La metáfora invita a pensar que la estructura productiva puede comportarse como un oso que se pasa el invierno en estado de letargo: que en cuanto nos despertemos del actual receso, nuestra capacidad de producción, consumo e inversión no se habrá visto alterada.
Pero no es eso lo que le sucede a la economía mientras se encuentra en situación de cierre forzoso. La economía no hiberna, sino que se está desangrando.
Cada día que pasa sin poder funcionar a pleno rendimiento se generan daños irreversibles adicionales que incrementan la probabilidad de entrar en una depresión económica duradera.
Pensemos por un momento cuáles son las consecuencias concretas que tiene el cierre económico sobre empresas y autónomos, sobre familias y sobre el Estado.
Por un lado, empresas y autónomos sufren un desplome de sus ingresos por no poder generar bienes y servicios, mientras tienen que seguir pagando deudas, costos fijos e impuestos.
En consecuencia, con el paso del tiempo van quemando sus posiciones de liquidez y deteriorando su solvencia, sufriendo un daño irreversible que afectará a su capacidad de producción futura.
Esta situación sostenida en el tiempo provoca que, cada día, miles de empresas y autónomos en España terminen de consumir su capital y se vean obligados a decidir el cierre permanente.
Por otro lado, una gran cantidad de trabajadores también absorben parte del agujero generado por la falta de producción y por lo tanto dejan de recibir una parte de sus ingresos.
Al principio, fundamentalmente por la paralización temporal de las empresas, pero con el tiempo por la progresiva destrucción del tejido empresarial, que redunda en una cifra cada vez mayor de desempleados.
Las familias, en definitiva, sufren un hundimiento de sus rentas, y día a día ven cómo se deterioran sus colchones de liquidez, su patrimonio y su capacidad de consumo, presente y futura.
Por último, el Estado también se ve gravemente afectado por el parate de la economía, al tiempo que la recaudación sufre un brutal desplome a raíz de la caída de las rentas salariales, de los beneficios empresariales y del consumo.
Por otro lado, se activan los seguros de desempleo y los subsidios a familias y empresas. Adicionalmente, la puesta en marcha de los avales a los préstamos empresariales aumenta la exposición de las cuentas públicas, toda vez que los impagos no los sufrirá la banca, sino el Estado.
El Estado, por tanto, también absorbe otra gran parte del agujero provocado por la caída de la producción, deteriorando a marchas forzadas su liquidez y su solvencia, con el problema añadido de que la situación de partida ya era muy delicada.

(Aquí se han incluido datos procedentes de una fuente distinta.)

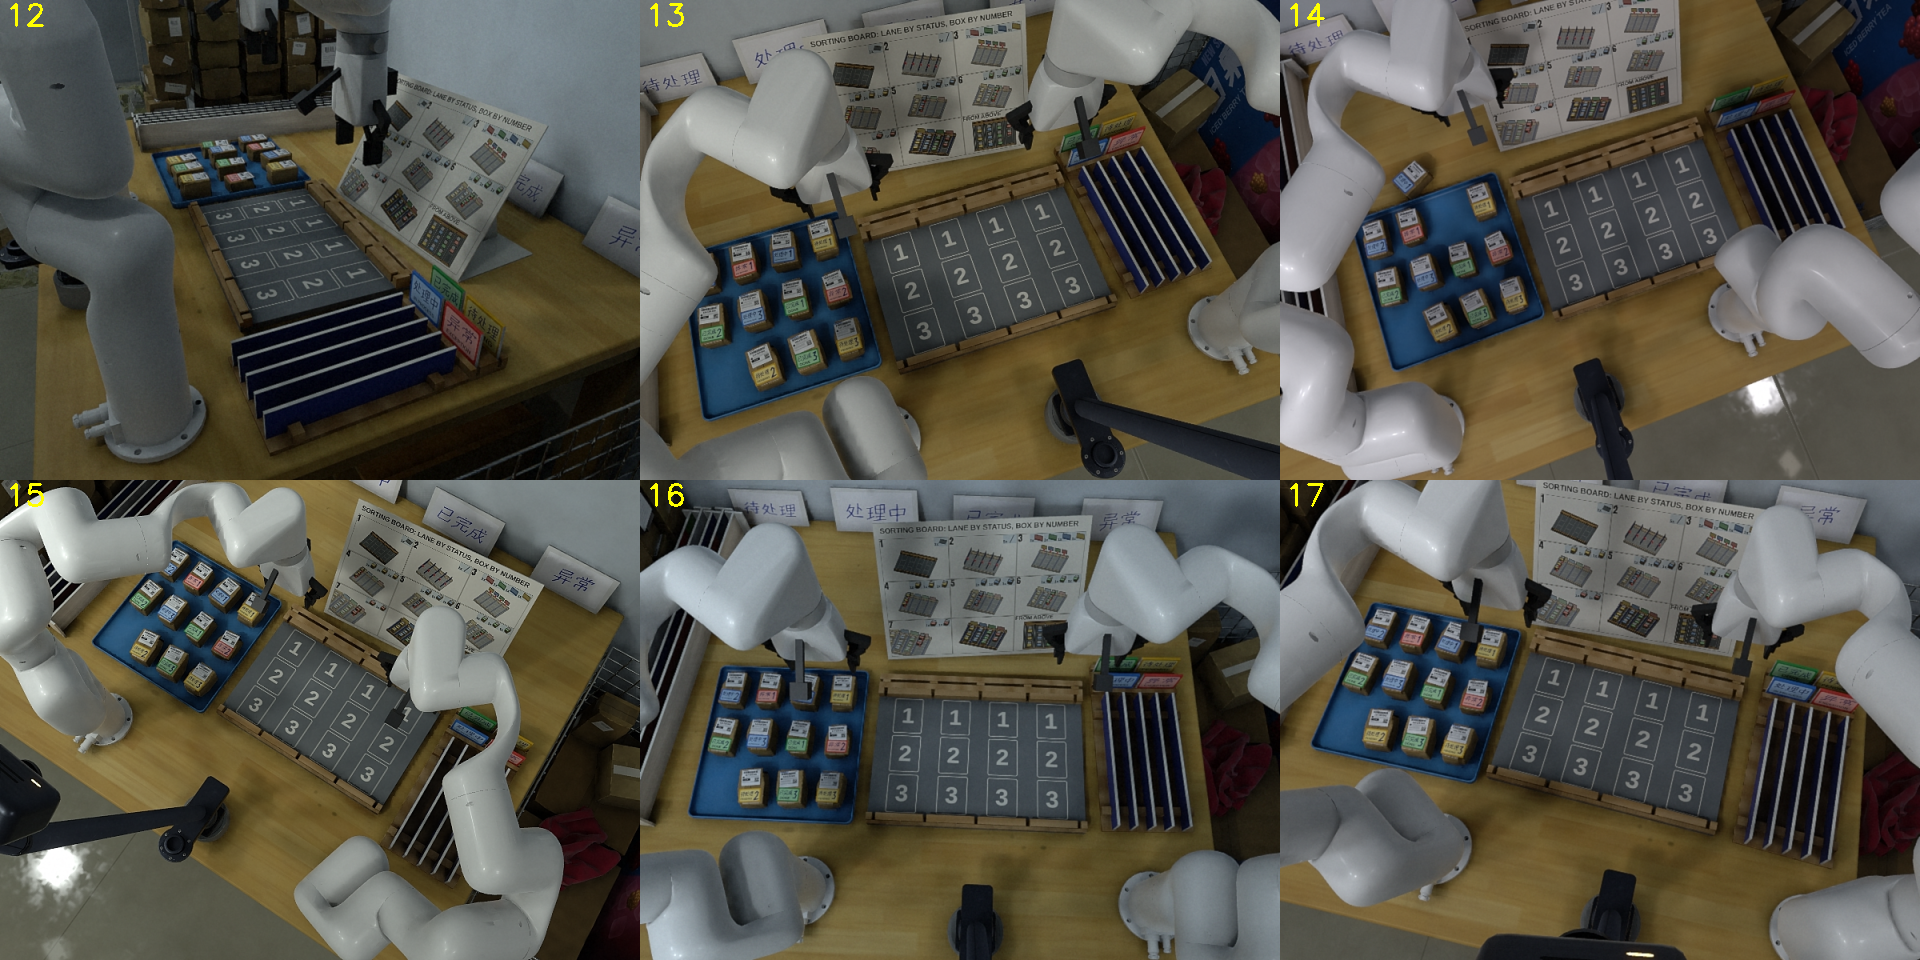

Por ello, el Ejecutivo está desesperado por pasarle la factura a Europa, al tiempo que intenta evitar las exigencias que suele implicar un rescate formal y que muy probablemente dinamitarían la actual coalición de Gobierno.
Pero creer que otros países, que también tienen sus problemas, van a entregar el dinero de sus contribuyentes de forma masiva e incondicional, sería engañarse.

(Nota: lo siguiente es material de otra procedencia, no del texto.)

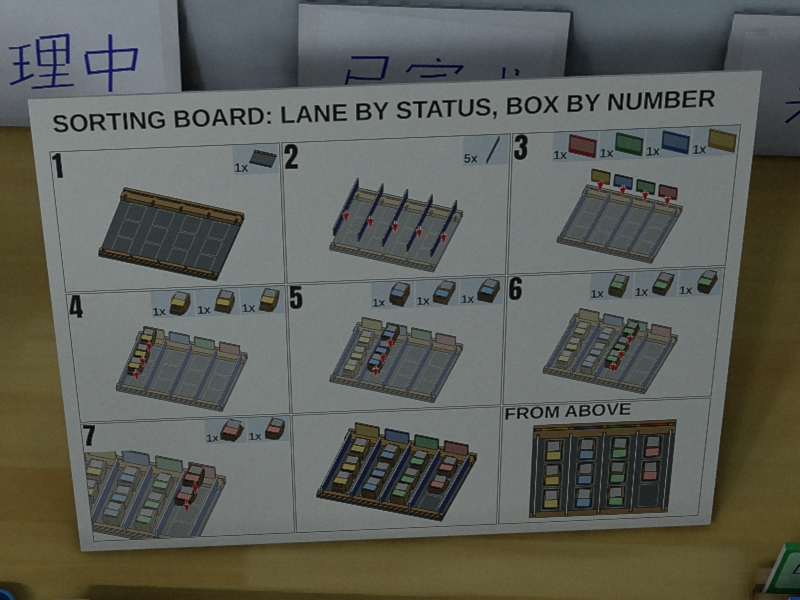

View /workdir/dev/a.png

En resumen, la economía no se encuentra en un plácido estado de hibernación del que saldremos como si nada hubiera ocurrido. No solo por la necesaria reestructuración del sistema productivo por el cambio de preferencias y de las necesidades que tendremos cuando empiece la "nueva normalidad".
Sobre todo, porque cada día que pasa con la economía parcialmente cerrada es un día en el que la situación de empresas, familias y Estado se deteriora de forma irreversible y se profundiza la crisis posterior.

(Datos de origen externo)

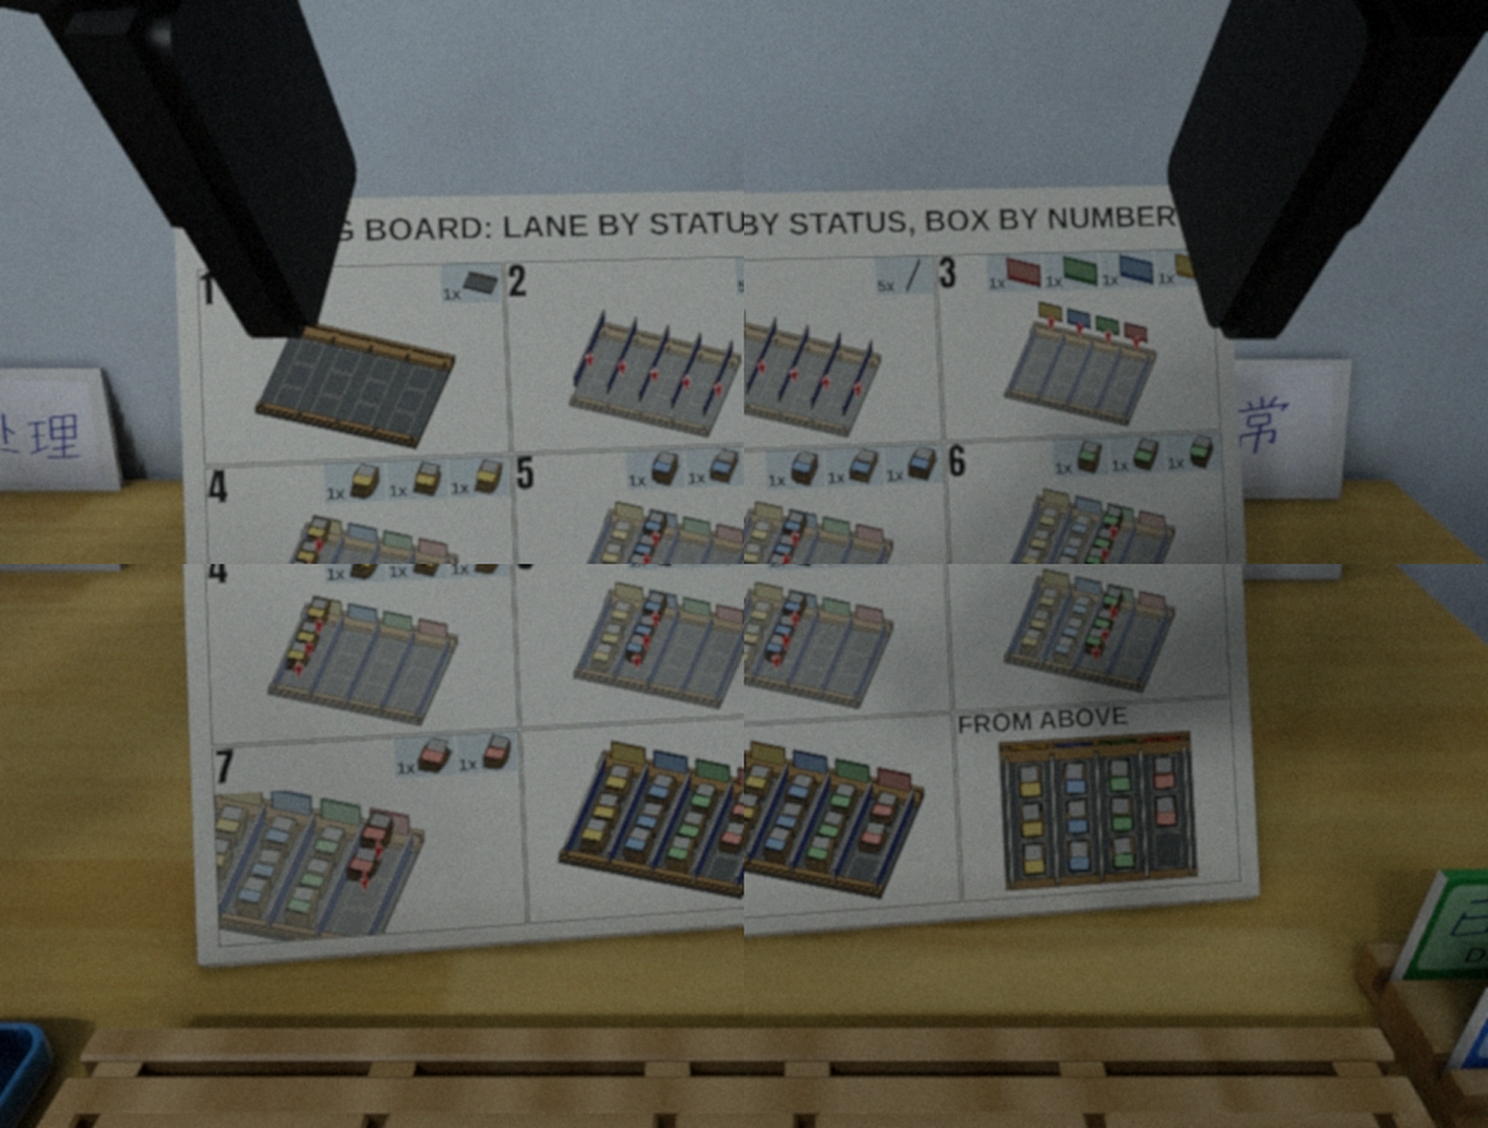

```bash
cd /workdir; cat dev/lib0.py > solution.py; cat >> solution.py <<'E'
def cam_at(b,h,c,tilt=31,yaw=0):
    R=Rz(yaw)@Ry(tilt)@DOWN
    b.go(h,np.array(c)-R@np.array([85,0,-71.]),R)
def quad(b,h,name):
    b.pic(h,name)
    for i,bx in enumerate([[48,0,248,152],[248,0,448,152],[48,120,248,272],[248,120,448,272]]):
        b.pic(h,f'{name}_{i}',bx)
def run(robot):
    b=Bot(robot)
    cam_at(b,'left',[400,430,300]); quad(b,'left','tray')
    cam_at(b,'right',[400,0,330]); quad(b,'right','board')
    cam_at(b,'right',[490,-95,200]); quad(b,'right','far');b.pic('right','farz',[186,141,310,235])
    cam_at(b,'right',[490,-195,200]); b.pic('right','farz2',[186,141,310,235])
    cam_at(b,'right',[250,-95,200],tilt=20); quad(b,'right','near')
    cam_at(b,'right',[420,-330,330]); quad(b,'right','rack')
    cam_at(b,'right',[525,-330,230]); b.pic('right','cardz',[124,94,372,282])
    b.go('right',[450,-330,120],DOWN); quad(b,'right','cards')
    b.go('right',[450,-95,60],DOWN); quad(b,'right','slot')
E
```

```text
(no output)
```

Es cierto que pueden ponerse en marcha medidas encaminadas a ralentizar el deterioro de la liquidez y la solvencia de la economía, pero solo pueden ayudar a ganar tiempo: la prioridad debe ser parar la hemorragia de forma definitiva.
¿Significa esto que hay que reabrir la economía ya, como sea? En absoluto, porque una apertura precipitada provocaría un nuevo descontrol de la epidemia que obligaría a nuevos confinamientos y restricciones, empeorando aún más el problema sanitario.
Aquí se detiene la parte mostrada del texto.